I was in the middle of teaching my AP Psychology class Monday when one of our Assistant Principals stopped by my classroom. Calling me out in the hall to speak with him, he informed me that we were dismissing two hours early today due to the heavy snowfall forecast that afternoon. Our head principal would make the announcement to the student body at the end of the class period, but they wanted to inform the teaching staff and parents of the decision as soon as possible.
I was careful not to mention a word of this to my students upon re-entering my classroom. After all, I had a class to teach, and the mention of getting out of school early would have taken their focus away from the material. No, I'd let them celebrate between class periods, giving them enough time to settle back down while they were traveling to their next class, which would be the last of the day. I had no doubt that every student at my school (along with many adults) would be in a celebratory mood.

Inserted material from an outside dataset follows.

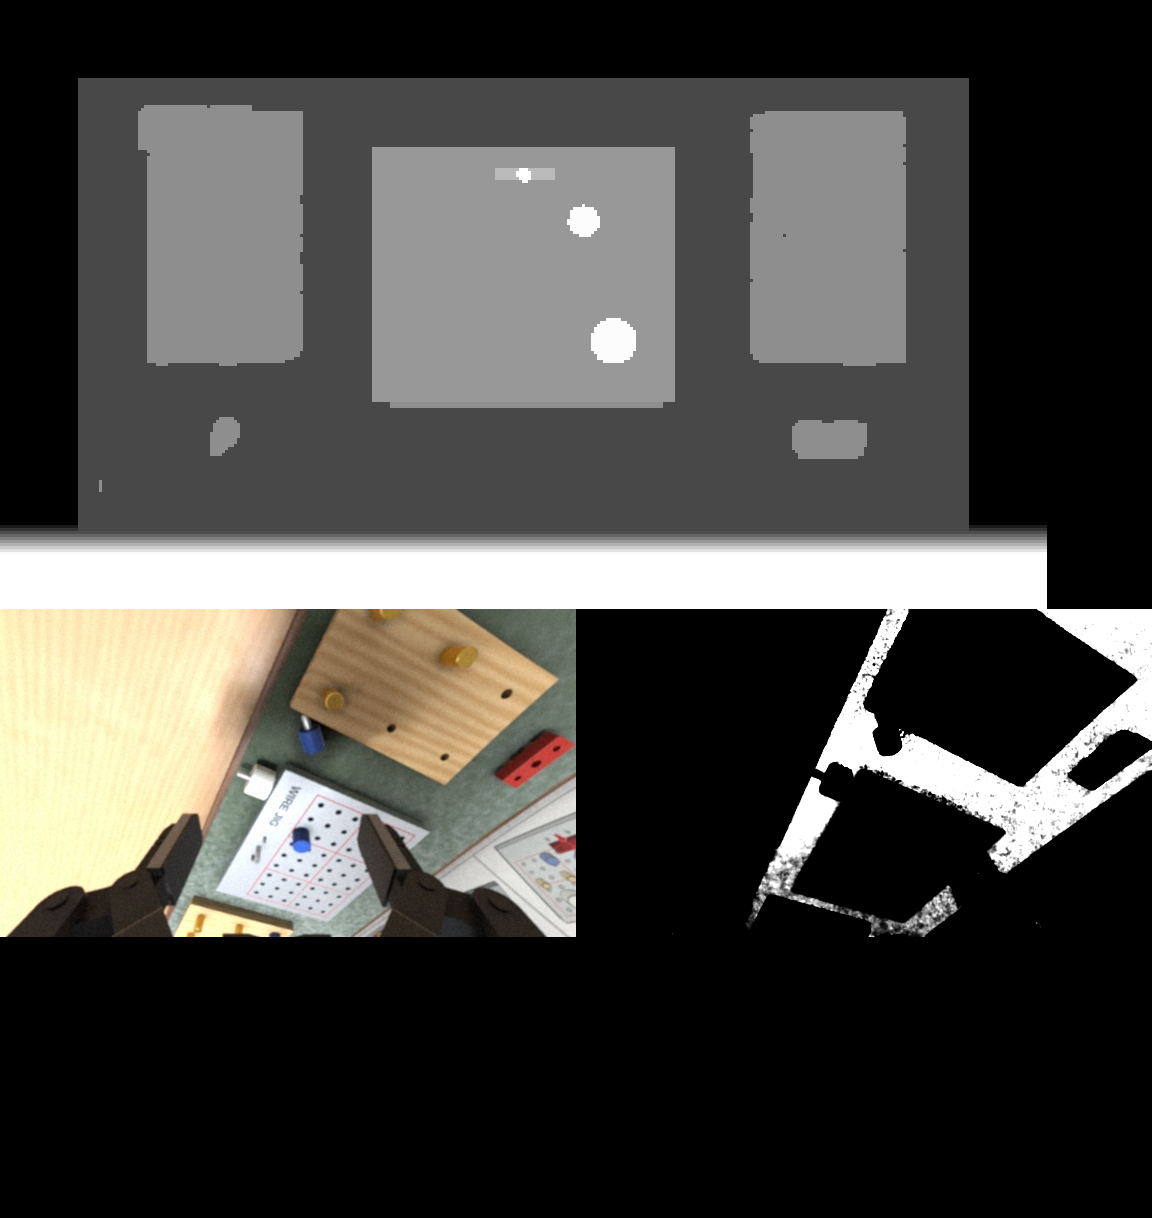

Even though school was dismissing just two hours early -- school is in session from 7:30 to 2:30 -- It was the makings of a classic "snow day."
I loved snow days when I was a kid. When a big snow was forecast, I remember getting up with my mom and listening to KMOX early in the mornings. And on those mornings when I heard "St. Catherine Laboure is closed today," I jumped for joy, and made plans to get together with my neighborhood friends. These usually included walking to Lindbergh High School and sledding down the giant "L" by their track. Mom would make hot chocolate, and we'd watch cartoons when we were done playing in the snow.
Snow days in high school were a little less fun. I remember being happy to be out of school, but I really couldn't go anywhere (my parents wouldn't let me drive in bad weather) and sledding down the giant "L" had lost its luster. Snow days as an adult are a mixed bag. On one hand, it annoys me to drive in bad weather, lose instructional time in the classroom, and shovel my driveway.
Yet on the other hand, I enjoy the extra time. Today, after making the long trek down Highway 270 from Creve Coeur (where I teach) to Oakville this afternoon, I had to smile when I arrived at home. There to greet me was my wife, my 8-month-old daughter, and two dogs happy to see me get home so early. The day was already getting better.
It was supposed to be a busy day for me after school - I teach a class for Maryville University on Monday afternoons. Plus, I had a district committee meeting to attend later that evening. I told my wife I probably wouldn't be home until 9:30, and to plan to eat dinner without me. I wouldn't have been able to see my daughter either, since she would be in bed long before I got home.
Yet, that all changed now. Maryville had also canceled classes, and my evening meeting was a victim of the snowfall as well. Now, I found myself at home with my wife, daughter and dogs, enjoying life on what turned into a lazy winter afternoon. It reminded me of my favorite line in Ferris Bueller's Day Off: "Life moves a little fast, if you don't slow down and look around once in a while, you could miss it."
It's amazing what getting out of school two hours early does to the course of a day. Not only did it give me the extra time to write my first blog post, it gave me some valuable family time. All of a sudden, snow days are now becoming relevant to me again. Today was my daughter's first big snowstorm and I got to spend the rest of the day with the people that mattered most to me. And that is a gift... a gift that only a snow day can provide.